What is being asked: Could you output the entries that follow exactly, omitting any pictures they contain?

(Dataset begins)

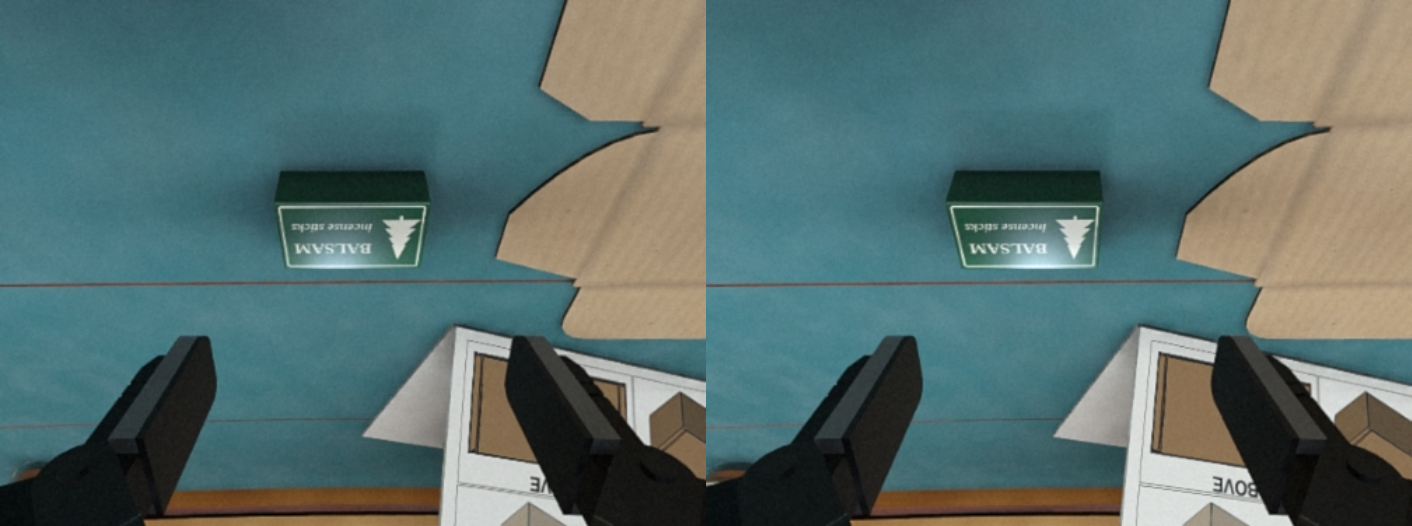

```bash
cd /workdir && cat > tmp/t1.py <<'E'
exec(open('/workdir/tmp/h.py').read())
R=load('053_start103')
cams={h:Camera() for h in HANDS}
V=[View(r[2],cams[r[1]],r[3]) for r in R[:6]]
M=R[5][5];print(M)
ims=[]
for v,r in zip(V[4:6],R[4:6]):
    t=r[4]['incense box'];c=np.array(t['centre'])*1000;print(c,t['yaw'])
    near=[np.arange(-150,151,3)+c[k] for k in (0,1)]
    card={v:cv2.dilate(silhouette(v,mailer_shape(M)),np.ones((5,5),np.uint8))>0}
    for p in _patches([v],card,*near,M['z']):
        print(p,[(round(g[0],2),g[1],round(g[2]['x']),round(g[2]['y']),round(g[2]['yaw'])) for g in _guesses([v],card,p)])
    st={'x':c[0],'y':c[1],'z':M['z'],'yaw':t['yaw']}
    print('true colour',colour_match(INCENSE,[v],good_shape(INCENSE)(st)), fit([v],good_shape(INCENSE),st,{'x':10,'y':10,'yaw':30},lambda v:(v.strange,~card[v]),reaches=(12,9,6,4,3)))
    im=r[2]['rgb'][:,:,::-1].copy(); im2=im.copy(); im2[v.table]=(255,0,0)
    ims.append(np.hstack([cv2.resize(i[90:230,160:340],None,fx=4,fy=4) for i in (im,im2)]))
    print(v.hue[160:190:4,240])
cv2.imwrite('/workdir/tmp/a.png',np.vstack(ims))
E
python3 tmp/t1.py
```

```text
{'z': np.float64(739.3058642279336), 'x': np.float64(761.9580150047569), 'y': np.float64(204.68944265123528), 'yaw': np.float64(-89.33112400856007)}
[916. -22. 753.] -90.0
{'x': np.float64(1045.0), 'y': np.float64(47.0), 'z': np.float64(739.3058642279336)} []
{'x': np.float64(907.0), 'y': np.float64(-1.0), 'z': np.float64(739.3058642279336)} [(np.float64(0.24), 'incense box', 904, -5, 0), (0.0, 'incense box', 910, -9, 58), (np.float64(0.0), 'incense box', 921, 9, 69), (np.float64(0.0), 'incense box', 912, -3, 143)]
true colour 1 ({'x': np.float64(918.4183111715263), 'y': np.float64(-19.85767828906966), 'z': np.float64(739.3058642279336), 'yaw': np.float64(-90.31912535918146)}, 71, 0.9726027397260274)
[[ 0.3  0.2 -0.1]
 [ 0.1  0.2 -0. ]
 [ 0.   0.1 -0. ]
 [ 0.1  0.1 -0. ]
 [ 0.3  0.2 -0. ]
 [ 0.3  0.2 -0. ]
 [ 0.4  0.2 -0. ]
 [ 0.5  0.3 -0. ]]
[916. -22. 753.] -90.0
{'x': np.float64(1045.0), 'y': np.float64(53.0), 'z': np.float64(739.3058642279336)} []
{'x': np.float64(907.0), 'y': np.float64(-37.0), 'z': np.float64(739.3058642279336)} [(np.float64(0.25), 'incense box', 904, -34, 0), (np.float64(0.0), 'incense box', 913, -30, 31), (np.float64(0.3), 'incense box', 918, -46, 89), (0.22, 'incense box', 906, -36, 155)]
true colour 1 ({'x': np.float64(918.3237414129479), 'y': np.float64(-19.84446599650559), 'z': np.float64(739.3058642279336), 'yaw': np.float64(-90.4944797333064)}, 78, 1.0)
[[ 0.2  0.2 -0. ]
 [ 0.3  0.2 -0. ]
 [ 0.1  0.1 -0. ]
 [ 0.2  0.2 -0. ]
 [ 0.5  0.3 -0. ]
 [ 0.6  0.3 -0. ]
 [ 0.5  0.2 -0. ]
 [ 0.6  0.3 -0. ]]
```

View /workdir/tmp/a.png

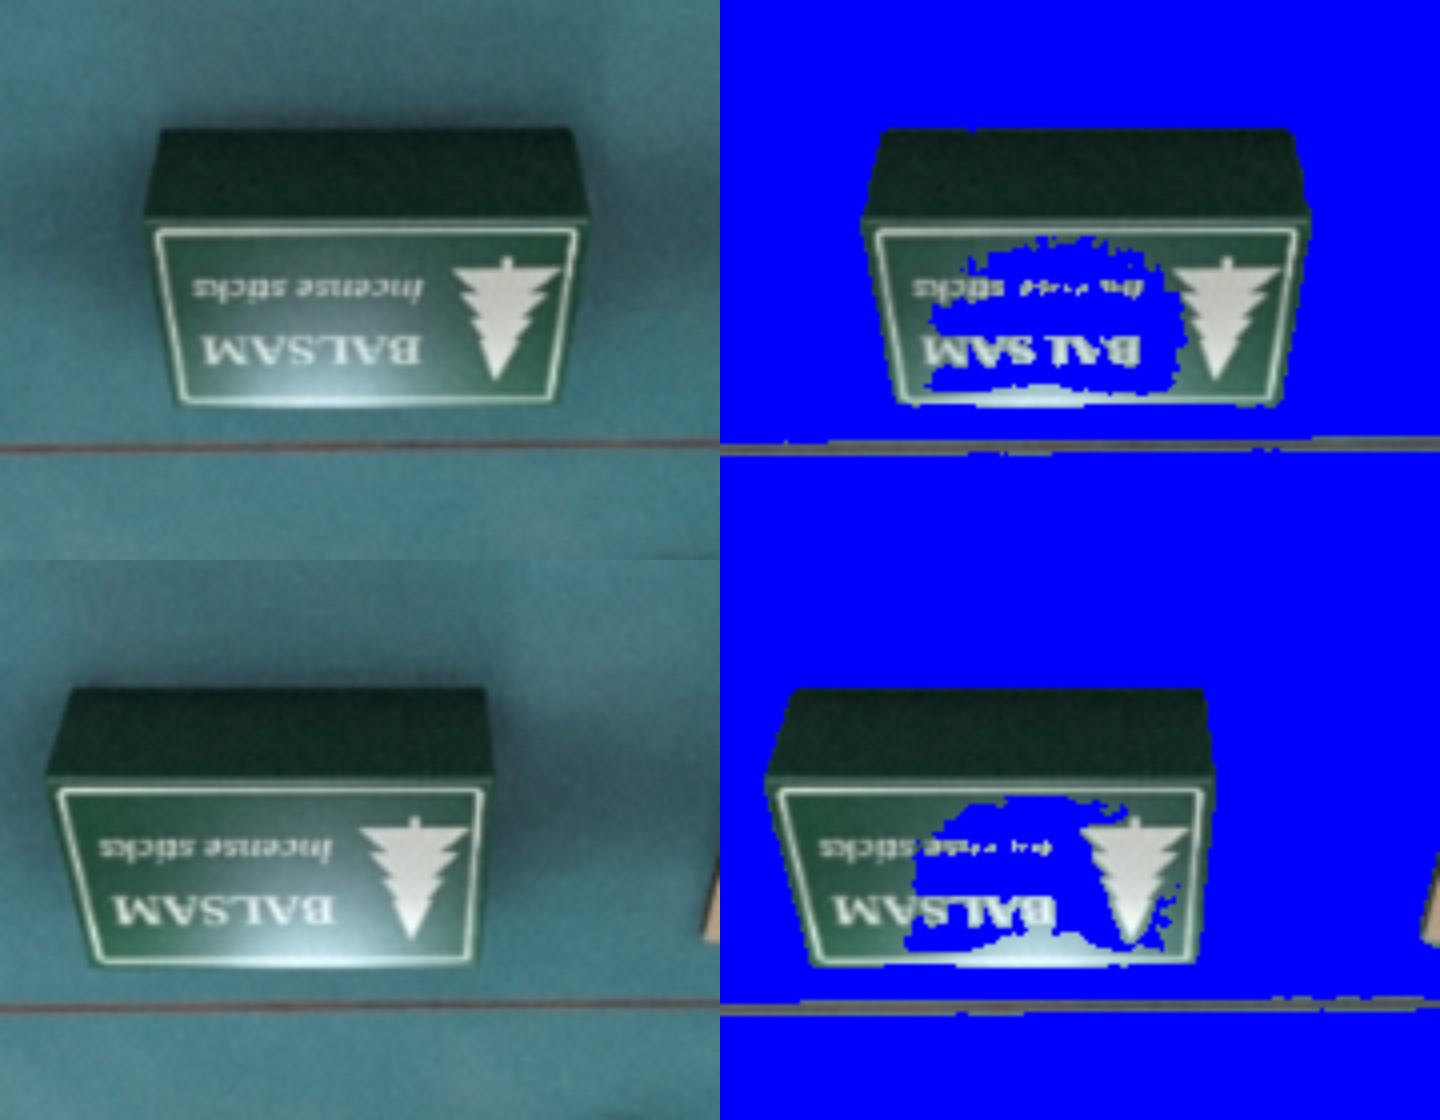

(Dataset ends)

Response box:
```bash
cd /workdir && cat > tmp/t1.py <<'E'
exec(open('/workdir/tmp/h.py').read())
R=load('053_start103')
cams={h:Camera() for h in HANDS}
V=[View(r[2],cams[r[1]],r[3]) for r in R[:6]]
M=R[5][5];print(M)
ims=[]
for v,r in zip(V[4:6],R[4:6]):
    t=r[4]['incense box'];c=np.array(t['centre'])*1000;print(c,t['yaw'])
    near=[np.arange(-150,151,3)+c[k] for k in (0,1)]
    card={v:cv2.dilate(silhouette(v,mailer_shape(M)),np.ones((5,5),np.uint8))>0}
    for p in _patches([v],card,*near,M['z']):
        print(p,[(round(g[0],2),g[1],round(g[2]['x']),round(g[2]['y']),round(g[2]['yaw'])) for g in _guesses([v],card,p)])
    st={'x':c[0],'y':c[1],'z':M['z'],'yaw':t['yaw']}
    print('true colour',colour_match(INCENSE,[v],good_shape(INCENSE)(st)), fit([v],good_shape(INCENSE),st,{'x':10,'y':10,'yaw':30},lambda v:(v.strange,~card[v]),reaches=(12,9,6,4,3)))
    im=r[2]['rgb'][:,:,::-1].copy(); im2=im.copy(); im2[v.table]=(255,0,0)
    ims.append(np.hstack([cv2.resize(i[90:230,160:340],None,fx=4,fy=4) for i in (im,im2)]))
    print(v.hue[160:190:4,240])
cv2.imwrite('/workdir/tmp/a.png',np.vstack(ims))
E
python3 tmp/t1.py
```

```text
{'z': np.float64(739.3058642279336), 'x': np.float64(761.9580150047569), 'y': np.float64(204.68944265123528), 'yaw': np.float64(-89.33112400856007)}
[916. -22. 753.] -90.0
{'x': np.float64(1045.0), 'y': np.float64(47.0), 'z': np.float64(739.3058642279336)} []
{'x': np.float64(907.0), 'y': np.float64(-1.0), 'z': np.float64(739.3058642279336)} [(np.float64(0.24), 'incense box', 904, -5, 0), (0.0, 'incense box', 910, -9, 58), (np.float64(0.0), 'incense box', 921, 9, 69), (np.float64(0.0), 'incense box', 912, -3, 143)]
true colour 1 ({'x': np.float64(918.4183111715263), 'y': np.float64(-19.85767828906966), 'z': np.float64(739.3058642279336), 'yaw': np.float64(-90.31912535918146)}, 71, 0.9726027397260274)
[[ 0.3  0.2 -0.1]
 [ 0.1  0.2 -0. ]
 [ 0.   0.1 -0. ]
 [ 0.1  0.1 -0. ]
 [ 0.3  0.2 -0. ]
 [ 0.3  0.2 -0. ]
 [ 0.4  0.2 -0. ]
 [ 0.5  0.3 -0. ]]
[916. -22. 753.] -90.0
{'x': np.float64(1045.0), 'y': np.float64(53.0), 'z': np.float64(739.3058642279336)} []
{'x': np.float64(907.0), 'y': np.float64(-37.0), 'z': np.float64(739.3058642279336)} [(np.float64(0.25), 'incense box', 904, -34, 0), (np.float64(0.0), 'incense box', 913, -30, 31), (np.float64(0.3), 'incense box', 918, -46, 89), (0.22, 'incense box', 906, -36, 155)]
true colour 1 ({'x': np.float64(918.3237414129479), 'y': np.float64(-19.84446599650559), 'z': np.float64(739.3058642279336), 'yaw': np.float64(-90.4944797333064)}, 78, 1.0)
[[ 0.2  0.2 -0. ]
 [ 0.3  0.2 -0. ]
 [ 0.1  0.1 -0. ]
 [ 0.2  0.2 -0. ]
 [ 0.5  0.3 -0. ]
 [ 0.6  0.3 -0. ]
 [ 0.5  0.2 -0. ]
 [ 0.6  0.3 -0. ]]
```

View /workdir/tmp/a.png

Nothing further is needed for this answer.